Avec une production moyenne de 50 films par semaine, le jeune entrepreneur estime avoir aidé les producteurs de son pays. « Sans aucun doute, Iroko Partners a enfin rendu l’industrie du film nigérian accessible à la diaspora africaine. Mieux que cela, depuis que nous sommes arrivés, et avons commencé à payer pour distribuer les films en ligne, les producteurs sont plus que jamais capables de monétiser leurs contenus, et de recevoir un salaire pour leur travail, plutôt que de voir leurs revenus dilués dans un système de distribution chaotique et souvent illégal », relève-t-il. L’entreprise, qui emploie 81 personnes à Lagos, Londres et New York, compte plus de 500 000 abonnés. Elle a pu lever près de 12 millions de dollars auprès d’investisseurs privés.

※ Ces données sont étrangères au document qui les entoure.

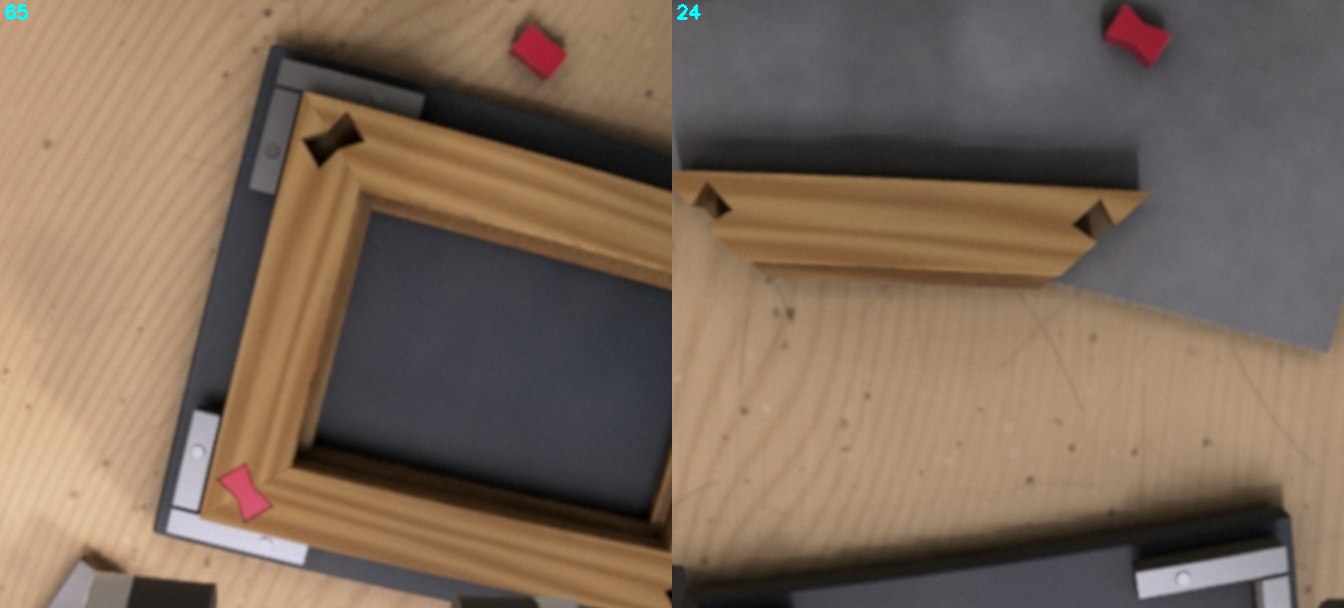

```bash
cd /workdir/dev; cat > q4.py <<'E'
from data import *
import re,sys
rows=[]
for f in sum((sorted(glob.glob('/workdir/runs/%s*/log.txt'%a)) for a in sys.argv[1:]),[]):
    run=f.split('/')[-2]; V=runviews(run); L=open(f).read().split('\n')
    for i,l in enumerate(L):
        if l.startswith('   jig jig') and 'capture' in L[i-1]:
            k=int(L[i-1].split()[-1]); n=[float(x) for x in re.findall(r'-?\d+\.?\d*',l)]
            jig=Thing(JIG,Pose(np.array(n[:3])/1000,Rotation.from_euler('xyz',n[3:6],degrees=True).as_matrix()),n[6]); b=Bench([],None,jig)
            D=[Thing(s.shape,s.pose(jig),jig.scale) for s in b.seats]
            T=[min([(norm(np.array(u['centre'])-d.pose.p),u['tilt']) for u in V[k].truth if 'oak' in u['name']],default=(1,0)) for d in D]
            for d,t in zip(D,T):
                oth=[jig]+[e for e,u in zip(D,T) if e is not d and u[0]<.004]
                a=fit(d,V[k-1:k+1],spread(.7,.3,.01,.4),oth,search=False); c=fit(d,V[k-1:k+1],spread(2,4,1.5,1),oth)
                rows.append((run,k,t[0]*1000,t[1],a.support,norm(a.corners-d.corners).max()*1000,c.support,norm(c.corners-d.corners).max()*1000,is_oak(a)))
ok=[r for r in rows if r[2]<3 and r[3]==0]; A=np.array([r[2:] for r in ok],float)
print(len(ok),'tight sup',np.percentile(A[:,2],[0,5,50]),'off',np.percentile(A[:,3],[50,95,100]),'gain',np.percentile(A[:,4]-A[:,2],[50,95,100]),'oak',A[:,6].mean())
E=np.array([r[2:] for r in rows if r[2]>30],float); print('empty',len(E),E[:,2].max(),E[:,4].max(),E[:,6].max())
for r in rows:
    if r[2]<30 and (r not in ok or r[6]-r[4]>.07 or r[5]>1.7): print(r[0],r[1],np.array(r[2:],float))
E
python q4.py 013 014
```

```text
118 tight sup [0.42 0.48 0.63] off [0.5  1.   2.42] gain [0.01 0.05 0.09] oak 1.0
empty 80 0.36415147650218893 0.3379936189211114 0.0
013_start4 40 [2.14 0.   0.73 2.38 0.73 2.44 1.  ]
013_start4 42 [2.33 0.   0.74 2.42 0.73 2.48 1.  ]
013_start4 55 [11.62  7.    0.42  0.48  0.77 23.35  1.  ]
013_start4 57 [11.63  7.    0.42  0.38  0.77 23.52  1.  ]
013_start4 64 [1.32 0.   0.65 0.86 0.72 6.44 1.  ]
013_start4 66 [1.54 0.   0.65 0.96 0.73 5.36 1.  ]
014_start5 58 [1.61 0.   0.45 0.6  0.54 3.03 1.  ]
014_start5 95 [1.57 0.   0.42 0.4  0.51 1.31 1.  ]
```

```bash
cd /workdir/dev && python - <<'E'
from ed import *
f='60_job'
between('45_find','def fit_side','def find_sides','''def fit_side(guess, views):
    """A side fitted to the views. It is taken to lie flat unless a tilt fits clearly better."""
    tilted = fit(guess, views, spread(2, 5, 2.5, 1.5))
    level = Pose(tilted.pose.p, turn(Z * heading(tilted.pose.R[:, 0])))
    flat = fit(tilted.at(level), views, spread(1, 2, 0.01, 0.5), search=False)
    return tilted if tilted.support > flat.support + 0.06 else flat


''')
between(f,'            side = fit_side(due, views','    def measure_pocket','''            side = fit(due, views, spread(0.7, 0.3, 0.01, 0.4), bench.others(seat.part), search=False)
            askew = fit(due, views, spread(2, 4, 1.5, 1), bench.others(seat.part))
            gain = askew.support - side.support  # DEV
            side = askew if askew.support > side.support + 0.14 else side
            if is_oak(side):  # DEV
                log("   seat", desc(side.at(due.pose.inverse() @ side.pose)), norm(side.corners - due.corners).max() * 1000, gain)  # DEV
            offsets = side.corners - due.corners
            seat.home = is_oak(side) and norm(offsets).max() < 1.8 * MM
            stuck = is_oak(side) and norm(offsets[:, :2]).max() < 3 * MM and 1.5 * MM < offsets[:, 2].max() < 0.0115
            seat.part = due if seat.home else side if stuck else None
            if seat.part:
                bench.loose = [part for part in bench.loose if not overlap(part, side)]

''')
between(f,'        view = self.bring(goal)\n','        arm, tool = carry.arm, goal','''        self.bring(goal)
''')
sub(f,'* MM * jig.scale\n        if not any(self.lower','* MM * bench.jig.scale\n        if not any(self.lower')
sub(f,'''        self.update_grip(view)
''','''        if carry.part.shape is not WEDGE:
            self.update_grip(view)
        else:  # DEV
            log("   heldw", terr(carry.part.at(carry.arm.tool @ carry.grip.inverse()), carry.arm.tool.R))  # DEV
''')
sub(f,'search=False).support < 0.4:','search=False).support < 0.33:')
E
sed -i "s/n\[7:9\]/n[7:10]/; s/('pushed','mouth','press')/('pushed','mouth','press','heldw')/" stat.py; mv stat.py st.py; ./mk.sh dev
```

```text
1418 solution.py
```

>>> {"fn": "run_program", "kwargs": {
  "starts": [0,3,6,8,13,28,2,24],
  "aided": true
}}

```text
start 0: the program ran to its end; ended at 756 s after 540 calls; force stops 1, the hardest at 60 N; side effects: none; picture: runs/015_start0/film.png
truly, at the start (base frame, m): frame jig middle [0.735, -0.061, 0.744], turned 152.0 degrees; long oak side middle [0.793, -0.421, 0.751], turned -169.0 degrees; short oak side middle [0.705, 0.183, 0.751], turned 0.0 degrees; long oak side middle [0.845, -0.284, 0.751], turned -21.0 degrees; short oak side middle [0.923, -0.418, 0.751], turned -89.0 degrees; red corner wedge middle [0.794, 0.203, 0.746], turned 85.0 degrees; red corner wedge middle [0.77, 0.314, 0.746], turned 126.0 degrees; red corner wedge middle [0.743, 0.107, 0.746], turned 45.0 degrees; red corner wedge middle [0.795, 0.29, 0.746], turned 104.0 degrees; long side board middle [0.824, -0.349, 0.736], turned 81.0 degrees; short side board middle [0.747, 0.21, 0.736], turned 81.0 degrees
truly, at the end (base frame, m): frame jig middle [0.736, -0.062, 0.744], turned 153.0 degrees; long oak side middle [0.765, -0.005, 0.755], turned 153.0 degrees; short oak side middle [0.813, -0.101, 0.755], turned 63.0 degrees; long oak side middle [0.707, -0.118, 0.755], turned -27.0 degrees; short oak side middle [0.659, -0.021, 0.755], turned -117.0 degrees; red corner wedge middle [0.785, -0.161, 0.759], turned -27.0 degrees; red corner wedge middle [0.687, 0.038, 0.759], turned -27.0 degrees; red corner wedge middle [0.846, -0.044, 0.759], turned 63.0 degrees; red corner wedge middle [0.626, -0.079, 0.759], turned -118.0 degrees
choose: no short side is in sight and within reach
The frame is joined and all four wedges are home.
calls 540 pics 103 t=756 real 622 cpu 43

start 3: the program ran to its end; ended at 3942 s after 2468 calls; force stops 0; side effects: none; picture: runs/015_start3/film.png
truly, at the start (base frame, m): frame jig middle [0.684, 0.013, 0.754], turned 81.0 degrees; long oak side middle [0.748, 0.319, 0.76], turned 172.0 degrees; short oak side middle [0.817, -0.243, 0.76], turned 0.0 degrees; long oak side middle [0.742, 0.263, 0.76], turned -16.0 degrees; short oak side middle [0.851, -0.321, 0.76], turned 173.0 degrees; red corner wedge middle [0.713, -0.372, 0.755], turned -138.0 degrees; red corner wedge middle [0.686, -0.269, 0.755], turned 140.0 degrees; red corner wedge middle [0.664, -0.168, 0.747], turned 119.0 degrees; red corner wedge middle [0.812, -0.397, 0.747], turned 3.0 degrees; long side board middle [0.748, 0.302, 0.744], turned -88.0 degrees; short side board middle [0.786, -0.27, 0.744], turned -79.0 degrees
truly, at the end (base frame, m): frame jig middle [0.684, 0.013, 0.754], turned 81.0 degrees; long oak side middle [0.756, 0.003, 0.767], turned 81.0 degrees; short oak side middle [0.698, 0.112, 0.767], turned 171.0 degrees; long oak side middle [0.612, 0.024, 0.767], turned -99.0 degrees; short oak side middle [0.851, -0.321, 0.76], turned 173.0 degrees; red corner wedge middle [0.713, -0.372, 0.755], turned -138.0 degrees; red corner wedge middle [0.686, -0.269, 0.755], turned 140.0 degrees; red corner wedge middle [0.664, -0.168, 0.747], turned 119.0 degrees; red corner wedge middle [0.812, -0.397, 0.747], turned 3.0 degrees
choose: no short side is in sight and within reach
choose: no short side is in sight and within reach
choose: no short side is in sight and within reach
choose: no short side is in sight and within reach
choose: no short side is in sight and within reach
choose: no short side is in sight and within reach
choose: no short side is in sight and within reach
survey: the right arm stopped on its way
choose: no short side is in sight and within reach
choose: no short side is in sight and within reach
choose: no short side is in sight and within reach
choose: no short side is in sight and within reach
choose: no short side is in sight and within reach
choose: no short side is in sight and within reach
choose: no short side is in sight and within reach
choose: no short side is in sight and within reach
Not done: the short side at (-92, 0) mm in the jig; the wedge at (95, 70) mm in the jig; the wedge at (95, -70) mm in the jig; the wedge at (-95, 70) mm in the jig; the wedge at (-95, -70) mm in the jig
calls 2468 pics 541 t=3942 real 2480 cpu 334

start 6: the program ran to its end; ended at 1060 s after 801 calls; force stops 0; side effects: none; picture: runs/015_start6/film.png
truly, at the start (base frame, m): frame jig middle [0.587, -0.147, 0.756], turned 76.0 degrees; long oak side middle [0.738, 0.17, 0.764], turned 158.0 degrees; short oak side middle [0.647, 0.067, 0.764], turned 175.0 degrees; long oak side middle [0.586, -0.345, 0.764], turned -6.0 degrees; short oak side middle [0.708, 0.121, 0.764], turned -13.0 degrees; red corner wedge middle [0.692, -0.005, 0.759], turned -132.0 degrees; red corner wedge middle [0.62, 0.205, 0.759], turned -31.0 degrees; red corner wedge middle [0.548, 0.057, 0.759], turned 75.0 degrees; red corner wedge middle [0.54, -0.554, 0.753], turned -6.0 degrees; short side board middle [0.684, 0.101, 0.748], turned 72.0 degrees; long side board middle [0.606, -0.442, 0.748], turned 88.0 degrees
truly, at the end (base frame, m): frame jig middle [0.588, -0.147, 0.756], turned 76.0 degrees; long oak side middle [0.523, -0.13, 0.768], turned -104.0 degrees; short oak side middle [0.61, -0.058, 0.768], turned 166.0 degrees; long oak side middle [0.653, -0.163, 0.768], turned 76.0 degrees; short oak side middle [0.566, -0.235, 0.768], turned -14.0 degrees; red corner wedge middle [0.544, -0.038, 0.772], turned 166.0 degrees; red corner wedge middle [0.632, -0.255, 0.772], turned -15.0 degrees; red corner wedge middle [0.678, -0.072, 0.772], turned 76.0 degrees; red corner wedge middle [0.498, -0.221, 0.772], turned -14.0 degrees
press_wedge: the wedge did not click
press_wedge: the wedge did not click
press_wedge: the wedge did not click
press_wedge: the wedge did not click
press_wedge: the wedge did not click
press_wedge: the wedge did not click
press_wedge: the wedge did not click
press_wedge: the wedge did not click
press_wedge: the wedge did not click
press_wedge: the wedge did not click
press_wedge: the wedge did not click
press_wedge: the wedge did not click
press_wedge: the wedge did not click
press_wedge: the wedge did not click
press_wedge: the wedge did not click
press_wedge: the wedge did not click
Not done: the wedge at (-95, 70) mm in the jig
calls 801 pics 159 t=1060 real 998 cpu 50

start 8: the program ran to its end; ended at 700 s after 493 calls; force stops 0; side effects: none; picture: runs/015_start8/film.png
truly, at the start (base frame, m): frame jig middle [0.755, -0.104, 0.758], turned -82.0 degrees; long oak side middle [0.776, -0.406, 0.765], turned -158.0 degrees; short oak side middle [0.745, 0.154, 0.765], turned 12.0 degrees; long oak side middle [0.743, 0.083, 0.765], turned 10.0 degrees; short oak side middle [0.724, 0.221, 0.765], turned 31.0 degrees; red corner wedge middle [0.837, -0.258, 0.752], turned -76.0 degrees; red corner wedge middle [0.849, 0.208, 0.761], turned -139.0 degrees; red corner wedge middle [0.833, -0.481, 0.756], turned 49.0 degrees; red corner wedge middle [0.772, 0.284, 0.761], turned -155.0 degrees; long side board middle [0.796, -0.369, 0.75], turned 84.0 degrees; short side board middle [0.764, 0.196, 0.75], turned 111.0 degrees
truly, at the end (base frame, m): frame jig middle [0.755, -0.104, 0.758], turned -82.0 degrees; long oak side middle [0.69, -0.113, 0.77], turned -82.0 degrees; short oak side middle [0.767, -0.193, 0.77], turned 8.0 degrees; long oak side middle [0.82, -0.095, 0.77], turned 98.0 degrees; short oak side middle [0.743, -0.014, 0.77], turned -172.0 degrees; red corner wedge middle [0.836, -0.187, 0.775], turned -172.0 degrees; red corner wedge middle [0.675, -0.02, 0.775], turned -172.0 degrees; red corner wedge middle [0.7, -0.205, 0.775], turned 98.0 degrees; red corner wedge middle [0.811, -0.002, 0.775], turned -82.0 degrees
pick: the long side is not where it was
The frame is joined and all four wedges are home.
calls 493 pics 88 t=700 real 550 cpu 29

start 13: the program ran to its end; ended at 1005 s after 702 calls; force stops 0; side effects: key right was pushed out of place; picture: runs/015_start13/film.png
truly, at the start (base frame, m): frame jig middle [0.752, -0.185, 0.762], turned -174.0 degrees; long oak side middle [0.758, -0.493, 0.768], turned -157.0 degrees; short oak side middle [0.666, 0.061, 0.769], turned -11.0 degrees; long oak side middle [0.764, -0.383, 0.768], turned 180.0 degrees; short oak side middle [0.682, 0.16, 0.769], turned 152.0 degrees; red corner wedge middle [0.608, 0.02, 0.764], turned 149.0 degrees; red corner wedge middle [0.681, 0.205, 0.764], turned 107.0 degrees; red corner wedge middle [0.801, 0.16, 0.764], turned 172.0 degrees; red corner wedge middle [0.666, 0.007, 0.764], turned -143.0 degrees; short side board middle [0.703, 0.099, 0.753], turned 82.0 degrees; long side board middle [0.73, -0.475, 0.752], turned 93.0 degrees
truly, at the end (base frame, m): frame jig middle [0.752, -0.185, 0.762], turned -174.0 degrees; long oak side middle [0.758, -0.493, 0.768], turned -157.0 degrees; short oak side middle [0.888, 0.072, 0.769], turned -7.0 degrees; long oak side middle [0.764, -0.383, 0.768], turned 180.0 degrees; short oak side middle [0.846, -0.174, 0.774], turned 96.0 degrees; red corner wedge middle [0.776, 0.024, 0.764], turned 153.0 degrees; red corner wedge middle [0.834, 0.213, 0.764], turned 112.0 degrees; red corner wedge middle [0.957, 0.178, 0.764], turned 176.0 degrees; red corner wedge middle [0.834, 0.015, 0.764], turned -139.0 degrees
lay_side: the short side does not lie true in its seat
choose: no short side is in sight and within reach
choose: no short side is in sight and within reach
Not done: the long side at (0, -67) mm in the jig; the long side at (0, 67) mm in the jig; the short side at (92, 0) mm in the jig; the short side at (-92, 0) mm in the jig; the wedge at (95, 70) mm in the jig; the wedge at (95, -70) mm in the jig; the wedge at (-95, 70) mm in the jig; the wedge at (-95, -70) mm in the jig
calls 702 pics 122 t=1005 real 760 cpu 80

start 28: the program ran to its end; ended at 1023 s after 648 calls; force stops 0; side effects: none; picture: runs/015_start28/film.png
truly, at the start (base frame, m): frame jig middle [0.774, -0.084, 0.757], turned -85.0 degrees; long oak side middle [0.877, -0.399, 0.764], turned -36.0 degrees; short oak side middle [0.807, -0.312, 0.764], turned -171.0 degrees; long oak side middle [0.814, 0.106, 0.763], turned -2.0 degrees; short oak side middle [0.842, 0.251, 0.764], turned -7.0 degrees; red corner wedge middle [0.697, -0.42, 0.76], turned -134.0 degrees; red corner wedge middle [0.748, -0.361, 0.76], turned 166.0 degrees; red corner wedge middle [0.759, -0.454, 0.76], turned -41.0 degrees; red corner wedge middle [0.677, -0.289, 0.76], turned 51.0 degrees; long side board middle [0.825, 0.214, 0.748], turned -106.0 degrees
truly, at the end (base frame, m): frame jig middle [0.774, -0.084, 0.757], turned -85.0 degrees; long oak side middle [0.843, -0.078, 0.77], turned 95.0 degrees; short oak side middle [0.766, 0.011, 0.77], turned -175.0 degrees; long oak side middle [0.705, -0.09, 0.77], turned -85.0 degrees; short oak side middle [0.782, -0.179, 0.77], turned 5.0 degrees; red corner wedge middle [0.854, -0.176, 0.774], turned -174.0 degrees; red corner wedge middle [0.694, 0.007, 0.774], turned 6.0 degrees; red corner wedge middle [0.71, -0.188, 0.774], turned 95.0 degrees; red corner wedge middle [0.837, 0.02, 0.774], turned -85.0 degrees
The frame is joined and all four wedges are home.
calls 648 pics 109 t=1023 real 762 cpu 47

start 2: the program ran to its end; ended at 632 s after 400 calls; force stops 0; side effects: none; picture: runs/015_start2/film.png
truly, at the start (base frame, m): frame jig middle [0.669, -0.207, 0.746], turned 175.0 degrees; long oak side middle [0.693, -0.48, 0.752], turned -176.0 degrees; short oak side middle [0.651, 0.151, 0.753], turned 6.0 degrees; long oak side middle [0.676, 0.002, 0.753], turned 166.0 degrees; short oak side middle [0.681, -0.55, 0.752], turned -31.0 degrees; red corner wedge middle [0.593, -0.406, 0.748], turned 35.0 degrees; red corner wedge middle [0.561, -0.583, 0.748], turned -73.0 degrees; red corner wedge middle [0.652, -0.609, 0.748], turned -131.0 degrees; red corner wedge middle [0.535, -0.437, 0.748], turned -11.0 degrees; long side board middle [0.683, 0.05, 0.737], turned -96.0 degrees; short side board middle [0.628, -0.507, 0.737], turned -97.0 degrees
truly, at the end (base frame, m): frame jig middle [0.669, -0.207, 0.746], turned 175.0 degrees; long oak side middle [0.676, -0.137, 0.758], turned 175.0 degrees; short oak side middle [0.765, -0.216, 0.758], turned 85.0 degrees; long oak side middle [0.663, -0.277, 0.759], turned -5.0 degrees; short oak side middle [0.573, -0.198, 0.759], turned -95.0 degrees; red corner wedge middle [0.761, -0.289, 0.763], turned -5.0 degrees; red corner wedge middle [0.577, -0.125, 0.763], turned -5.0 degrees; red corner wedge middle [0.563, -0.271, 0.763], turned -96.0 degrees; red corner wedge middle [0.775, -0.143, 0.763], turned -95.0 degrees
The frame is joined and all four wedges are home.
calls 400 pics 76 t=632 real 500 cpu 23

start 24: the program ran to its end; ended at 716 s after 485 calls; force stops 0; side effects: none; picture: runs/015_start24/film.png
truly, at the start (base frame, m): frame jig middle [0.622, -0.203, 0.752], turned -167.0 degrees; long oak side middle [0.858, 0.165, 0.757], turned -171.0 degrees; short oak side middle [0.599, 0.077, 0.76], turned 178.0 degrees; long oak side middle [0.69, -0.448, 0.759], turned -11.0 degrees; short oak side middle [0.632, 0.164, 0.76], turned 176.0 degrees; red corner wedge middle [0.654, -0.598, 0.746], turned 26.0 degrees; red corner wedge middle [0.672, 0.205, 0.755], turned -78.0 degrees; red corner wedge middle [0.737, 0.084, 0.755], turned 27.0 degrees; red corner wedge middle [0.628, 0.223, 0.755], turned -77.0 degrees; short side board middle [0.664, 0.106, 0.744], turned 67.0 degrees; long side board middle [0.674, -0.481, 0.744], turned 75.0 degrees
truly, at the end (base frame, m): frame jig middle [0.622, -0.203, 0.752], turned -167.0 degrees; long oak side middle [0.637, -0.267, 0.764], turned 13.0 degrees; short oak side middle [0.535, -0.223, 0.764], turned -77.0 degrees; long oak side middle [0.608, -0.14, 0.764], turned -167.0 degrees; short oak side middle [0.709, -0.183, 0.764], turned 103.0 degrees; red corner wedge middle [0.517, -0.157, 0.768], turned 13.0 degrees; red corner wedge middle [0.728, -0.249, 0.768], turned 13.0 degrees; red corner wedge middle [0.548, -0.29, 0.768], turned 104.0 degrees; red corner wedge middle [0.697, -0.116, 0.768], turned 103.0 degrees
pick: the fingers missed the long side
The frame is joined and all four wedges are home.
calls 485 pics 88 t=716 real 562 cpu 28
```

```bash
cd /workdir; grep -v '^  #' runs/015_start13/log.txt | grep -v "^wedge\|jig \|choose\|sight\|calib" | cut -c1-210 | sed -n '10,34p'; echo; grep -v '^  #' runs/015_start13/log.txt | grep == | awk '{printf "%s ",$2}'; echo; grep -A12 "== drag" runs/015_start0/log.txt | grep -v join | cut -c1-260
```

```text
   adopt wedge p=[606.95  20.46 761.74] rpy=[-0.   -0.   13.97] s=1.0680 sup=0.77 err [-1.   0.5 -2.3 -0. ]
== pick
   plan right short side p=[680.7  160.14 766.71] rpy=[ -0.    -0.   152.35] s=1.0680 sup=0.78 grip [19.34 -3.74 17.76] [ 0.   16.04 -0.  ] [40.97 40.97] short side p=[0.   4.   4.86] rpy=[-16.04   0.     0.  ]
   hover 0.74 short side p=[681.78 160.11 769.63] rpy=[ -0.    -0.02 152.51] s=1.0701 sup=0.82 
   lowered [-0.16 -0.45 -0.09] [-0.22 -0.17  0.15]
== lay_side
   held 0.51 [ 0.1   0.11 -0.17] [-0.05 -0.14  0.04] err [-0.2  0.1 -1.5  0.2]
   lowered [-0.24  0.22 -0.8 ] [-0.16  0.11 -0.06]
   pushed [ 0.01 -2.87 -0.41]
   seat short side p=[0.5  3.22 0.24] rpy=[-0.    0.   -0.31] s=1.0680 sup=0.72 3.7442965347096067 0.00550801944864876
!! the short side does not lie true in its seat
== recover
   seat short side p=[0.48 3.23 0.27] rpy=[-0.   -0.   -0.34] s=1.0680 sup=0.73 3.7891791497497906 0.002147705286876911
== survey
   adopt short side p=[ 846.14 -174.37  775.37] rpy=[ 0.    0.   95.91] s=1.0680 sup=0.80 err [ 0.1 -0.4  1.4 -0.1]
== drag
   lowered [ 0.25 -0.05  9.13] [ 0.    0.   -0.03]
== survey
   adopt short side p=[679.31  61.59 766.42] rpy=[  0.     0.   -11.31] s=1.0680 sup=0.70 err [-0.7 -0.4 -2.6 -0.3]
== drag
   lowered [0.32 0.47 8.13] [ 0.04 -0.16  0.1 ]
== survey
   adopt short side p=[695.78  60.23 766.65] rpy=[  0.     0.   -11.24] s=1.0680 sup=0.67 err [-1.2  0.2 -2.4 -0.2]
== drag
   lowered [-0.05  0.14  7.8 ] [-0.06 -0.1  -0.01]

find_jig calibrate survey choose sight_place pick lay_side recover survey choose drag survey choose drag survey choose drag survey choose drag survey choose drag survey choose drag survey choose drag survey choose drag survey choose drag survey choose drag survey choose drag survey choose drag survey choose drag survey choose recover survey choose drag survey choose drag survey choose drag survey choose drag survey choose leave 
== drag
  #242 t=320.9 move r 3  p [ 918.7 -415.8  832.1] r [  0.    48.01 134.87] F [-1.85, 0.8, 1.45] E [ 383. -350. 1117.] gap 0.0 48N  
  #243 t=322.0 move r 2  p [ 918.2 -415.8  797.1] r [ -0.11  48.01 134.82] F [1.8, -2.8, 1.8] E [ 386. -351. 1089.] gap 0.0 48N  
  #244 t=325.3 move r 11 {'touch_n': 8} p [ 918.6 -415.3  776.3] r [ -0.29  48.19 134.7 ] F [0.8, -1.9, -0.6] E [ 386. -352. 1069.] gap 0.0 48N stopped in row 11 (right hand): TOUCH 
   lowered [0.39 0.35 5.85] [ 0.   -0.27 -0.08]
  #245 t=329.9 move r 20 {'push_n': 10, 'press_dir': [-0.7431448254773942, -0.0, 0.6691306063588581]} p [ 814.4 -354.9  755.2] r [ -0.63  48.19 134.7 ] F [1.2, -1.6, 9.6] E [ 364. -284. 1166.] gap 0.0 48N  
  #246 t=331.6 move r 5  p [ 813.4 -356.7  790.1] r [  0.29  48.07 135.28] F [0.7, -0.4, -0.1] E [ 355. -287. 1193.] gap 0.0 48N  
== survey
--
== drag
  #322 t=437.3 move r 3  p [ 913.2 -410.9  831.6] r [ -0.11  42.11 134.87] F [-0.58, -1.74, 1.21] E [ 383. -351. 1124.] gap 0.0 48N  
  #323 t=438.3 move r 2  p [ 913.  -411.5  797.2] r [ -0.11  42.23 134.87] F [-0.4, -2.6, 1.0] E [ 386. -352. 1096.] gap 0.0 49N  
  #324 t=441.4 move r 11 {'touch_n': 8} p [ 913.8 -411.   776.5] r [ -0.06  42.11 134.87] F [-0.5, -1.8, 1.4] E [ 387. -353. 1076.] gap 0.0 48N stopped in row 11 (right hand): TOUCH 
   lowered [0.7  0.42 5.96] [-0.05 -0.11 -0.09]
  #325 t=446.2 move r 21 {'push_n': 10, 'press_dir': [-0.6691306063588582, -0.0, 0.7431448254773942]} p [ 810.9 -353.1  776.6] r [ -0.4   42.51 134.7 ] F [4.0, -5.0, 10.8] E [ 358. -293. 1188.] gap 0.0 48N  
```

Njeri Rionge (Kenya), Wananchi Online
Convaincue qu’Internet représentait une chance pour son pays, Njeri Rionge s’est attelée à investir dans ce domaine pour apporter la connexion aux populations. Ceci après avoir été coiffeuse et vendeuse de vêtements à Londres. « J’ai touché à beaucoup de choses avant de toucher à ce qui s’est transformé en or », avoue-t-elle. L’or étant Internet, où elle s’investit aujourd’hui à travers plusieurs structures. La plus représentative étant Wananchi Online, qu’elle a cofondé avec quelques partenaires. Wananchi Online est aujourd’hui l’un des principaux fournisseurs de services Internet et de téléphonie en ligne en Afrique de l’Est. L’entreprise, qui a démarré en 1999 avec 500 000 dollars, vaut aujourd’hui 173 millions de dollars. A l’époque de son lancement, peu de personnes avaient accès au web. Depuis, la donne a changé. En 2011, l’entreprise a cédé 50% de ses parts au groupe américain Emerging Capital Partners (ECP) pour 26 millions de dollars. Réputée pour la création de plusieurs entreprises web et technologiques, Njeri Rionge dirige aussi le cabinet de conseil Ignite, spécialisé en gestion et en nouvelles technologies.